All this to say that ‘The Lotland’ is famous only for being one of the few remaining question marks on the map. It is a paved wasteland so vast that its peculiar heat signature plays tricks with satellite imagery and so distant that no locality can be pinned with ownership. The terrain is unapologetically grim, such a scab on the earth that most life is instinctively repulsed. Those few that can’t help but pick at it are sure that a parking lot so massive must serve something equally immense at the center and they seek this thing, disappearing with such confidence that their boisterous mortality furthers the legend- a series of celebratory sending-offs and muted, off-screen deaths.’
There is an aspect of me that is drawn to these sorts of things- a curiosity that supersedes health. Luckily, I’ve survived long enough to recognize the tendency and to mitigate it. Perhaps unluckily, the mitigation has taken the form of walking up to a theoretical point-of-no-return rather than crossing it entirely and so, in approaching ‘The Lotland,’ I am constantly performing the subtle calculations of the impoverished traveler, checking and re-checking mileage and gas and water and food, considering, even, the slope leading toward my destination and how it will make coasting out impossible. All this tedious worry to avoid what is abundantly clear: the safest course of action is to avoid the wasteland entirely.
I park at the turnoff and make a few final notes. I chalk the gas gauge, erect a small flag from sticks and a bright orange cap I picked out from a gas station discount bin. I set off into ‘The Lotland’ and immediately understand why a person might lose themselves here: freedom.
The stretch of interstate previous to ‘The Lotland’ is a single straight shot, the landscape a repeating cartoon backdrop and the sky an unbroken blue. The interstate system as a whole is a series of relatively straight lines and, given a fixed destination, the choices one makes there are mostly arbitrary – there is, at most, the short way, the scenic way, and sometimes the detour. Arguably, ‘The Lotland’ presents two choices: inward or outward but, in practice, the choices are endless.

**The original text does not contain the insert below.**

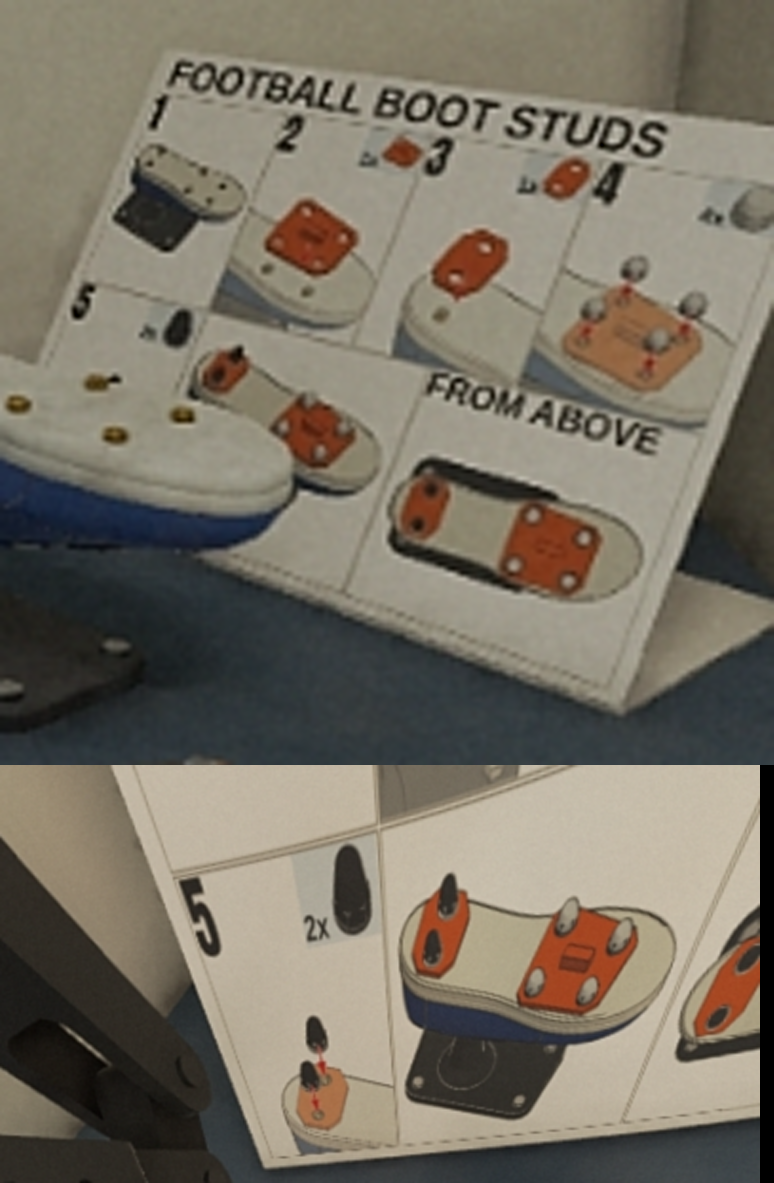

There are lines painted along the pavement of ‘The Lotland’ that present guidelines for traffic and parking, but they quickly lose meaning as I attempt to keep my exit ‘flag’ directly behind me. When the orange cap disappears in the shimmering distance, I stop for a drink of water and try to discern where the lines would have me go, finding they mean less than I had even considered. Some branch in a pattern that appears meaningful and others would guide a vehicle in endless circles. ‘Exit’ is painted on the ground in several places, each arrow pointing another direction which is true, in the sense that there must be technical exits on all sides, but dangerous in that several sides of ‘The Lotland’ must open onto fields where cars and motorcycles would struggle, further stranding the lost.
The map on my phone fails to load and the GPS struggles to make contact with its network, both situations I expected. Two old compasses twitch in the sun before agreeing on magnetic north. I mark the position of the disappeared flag and hop back on the bike. Plenty of fuel yet.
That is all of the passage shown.